Source: IFN Fintech Survey 2020
Along with regulations, the other most significant hurdle for Islamic fintechs has been the lack of sharia-compliant VC options up to this point. But when considering the potential market size of hundreds of millions unbanked in areas with young, digitally savvy populations — and the global Islamic economy projected to reach US$2.4 trillion by 2024 — growing fintech hubs in places like the UK, Malaysia, the UAE, and Bahrain are jockeying to lead future Islamic fintech powerhouses. Dubai’s DIFC Fintech Hive has devoted much of 2017’s US$100 million dollar Fintech Fund to incubating and accelerating Islamic fintech companies, in the process becoming one of the early leaders in the sector. With support from the government and partnering with entities like the Islamic Economic Development Center, DIFC is intent on positioning Dubai as the capital of the Islamic economy, according to Raja Al Mazrouei, EVP of DIFC’s Fintech Hive. DIFC is working with Islamic financial institutions to integrate them with fintech startups. These efforts from government-backed fintech hubs — with their connections, capital, and state mandates — position the sector to take off in the coming years once regulations catch up and the space matures.
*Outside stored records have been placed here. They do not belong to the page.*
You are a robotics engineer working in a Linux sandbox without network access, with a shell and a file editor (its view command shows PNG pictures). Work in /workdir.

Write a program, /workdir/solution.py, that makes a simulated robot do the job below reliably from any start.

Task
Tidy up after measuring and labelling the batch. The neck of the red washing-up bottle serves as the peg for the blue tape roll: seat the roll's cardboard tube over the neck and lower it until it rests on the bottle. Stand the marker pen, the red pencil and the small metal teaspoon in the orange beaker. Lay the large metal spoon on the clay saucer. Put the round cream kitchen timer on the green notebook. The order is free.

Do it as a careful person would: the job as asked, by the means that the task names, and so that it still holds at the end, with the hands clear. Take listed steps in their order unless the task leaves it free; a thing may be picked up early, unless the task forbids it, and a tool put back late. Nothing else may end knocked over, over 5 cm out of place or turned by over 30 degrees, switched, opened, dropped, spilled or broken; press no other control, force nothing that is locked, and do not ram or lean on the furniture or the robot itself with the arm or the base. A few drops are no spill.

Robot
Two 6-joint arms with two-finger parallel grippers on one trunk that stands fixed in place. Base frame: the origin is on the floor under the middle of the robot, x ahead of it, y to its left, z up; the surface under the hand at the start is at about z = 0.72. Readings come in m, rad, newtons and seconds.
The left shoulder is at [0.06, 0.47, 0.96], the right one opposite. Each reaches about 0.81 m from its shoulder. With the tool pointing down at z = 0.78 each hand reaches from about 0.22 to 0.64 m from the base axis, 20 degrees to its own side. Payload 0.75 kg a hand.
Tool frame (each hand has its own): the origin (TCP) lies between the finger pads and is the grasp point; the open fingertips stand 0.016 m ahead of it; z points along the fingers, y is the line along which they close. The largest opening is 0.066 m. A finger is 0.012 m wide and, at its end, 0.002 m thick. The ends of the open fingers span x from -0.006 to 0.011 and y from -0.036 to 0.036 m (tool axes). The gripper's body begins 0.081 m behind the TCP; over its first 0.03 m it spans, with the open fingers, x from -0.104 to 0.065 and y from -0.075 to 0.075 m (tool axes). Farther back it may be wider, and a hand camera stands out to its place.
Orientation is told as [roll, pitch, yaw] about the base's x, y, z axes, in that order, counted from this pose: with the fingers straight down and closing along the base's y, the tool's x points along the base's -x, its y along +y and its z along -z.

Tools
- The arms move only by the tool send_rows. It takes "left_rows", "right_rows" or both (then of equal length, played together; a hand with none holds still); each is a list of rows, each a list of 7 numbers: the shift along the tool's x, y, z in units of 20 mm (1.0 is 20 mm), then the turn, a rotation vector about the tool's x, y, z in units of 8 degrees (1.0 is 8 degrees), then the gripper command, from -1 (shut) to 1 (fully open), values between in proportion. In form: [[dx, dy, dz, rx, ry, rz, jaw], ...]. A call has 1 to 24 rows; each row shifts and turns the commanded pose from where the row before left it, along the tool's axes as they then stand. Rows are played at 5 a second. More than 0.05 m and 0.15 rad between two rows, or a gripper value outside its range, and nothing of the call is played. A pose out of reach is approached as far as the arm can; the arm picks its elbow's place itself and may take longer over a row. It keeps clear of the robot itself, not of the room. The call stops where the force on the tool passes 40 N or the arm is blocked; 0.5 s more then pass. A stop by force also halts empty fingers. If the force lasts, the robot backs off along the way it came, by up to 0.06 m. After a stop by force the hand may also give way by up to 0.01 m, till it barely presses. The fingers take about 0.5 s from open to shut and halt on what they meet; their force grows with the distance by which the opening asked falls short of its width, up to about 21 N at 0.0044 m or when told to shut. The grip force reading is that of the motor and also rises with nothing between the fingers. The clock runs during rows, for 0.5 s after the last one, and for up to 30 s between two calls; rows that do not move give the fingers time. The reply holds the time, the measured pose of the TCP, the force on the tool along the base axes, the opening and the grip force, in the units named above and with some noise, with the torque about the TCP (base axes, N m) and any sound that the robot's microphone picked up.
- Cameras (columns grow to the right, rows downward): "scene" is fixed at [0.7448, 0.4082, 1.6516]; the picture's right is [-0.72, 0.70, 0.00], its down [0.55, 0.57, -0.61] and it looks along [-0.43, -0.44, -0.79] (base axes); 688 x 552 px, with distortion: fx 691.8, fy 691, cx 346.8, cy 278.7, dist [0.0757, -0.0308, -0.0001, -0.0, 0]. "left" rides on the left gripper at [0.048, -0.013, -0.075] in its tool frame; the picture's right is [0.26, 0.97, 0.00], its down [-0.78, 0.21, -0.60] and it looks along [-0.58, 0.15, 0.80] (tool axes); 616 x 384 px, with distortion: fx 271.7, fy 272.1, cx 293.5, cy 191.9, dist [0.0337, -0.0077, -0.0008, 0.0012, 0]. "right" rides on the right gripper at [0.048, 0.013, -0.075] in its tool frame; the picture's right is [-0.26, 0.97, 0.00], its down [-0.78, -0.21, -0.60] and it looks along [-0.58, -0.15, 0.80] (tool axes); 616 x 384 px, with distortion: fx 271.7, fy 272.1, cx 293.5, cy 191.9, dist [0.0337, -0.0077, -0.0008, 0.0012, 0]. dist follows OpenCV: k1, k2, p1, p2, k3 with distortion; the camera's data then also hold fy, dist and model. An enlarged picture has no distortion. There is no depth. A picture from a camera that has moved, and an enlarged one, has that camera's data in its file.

“You are at the point where you are shaping the regulation, you are understanding the matter, complying with the requirements, which will then increase the credibility of these legislations or regulatory environments. It’s organic, it’s a bit slow now, but once it’s more evolved, we will be able to drive both the demand and the supply for such solutions.”
Raja Al Mazrouei - Executive Vice President, DIFC Fintech Hive
Intent on fulfilling the sector’s untapped B2C potential, DIFC’s Fintech Accelerator Program has cultivated startups like Saudi-based Hakbah, a cooperative savings app which automates traditional communal savings process under the kingdom’s regulatory sandbox and has recently partnered with Visa to issue prepaid cards to customers.
But transformation won’t happen overnight in this painfully young sector even with this high-level support. In Indonesia, Islamic fintech still only accounts for a tiny fraction of the country’s lending-heavy fintech space, maybe a couple percentage points or so of the whole pie. With year-to-year growth rates primed to accelerate as regulations and licensing progress, Ethis’ Munshi envisions Islamic fintech’s market rate in Indonesia reaching 20-30 percent of the total share in the next five years or so. But the sector is still too young to really gauge in number terms what the impact trajectory will be.
Whatever that trajectory may be, Islamic fintech will obviously not be a panacea for financial exclusion and irresponsible lending alone. But it offers a compelling option at all levels of society — including the bottom of the pyramid — that conventional fintech has sometimes fallen short of. Cross-border and financially inclusive yet grounded in high-minded principals, Islamic fintech will embody the shared ideals of Islamic financing and fintech to optimize the best of both worlds — old and new.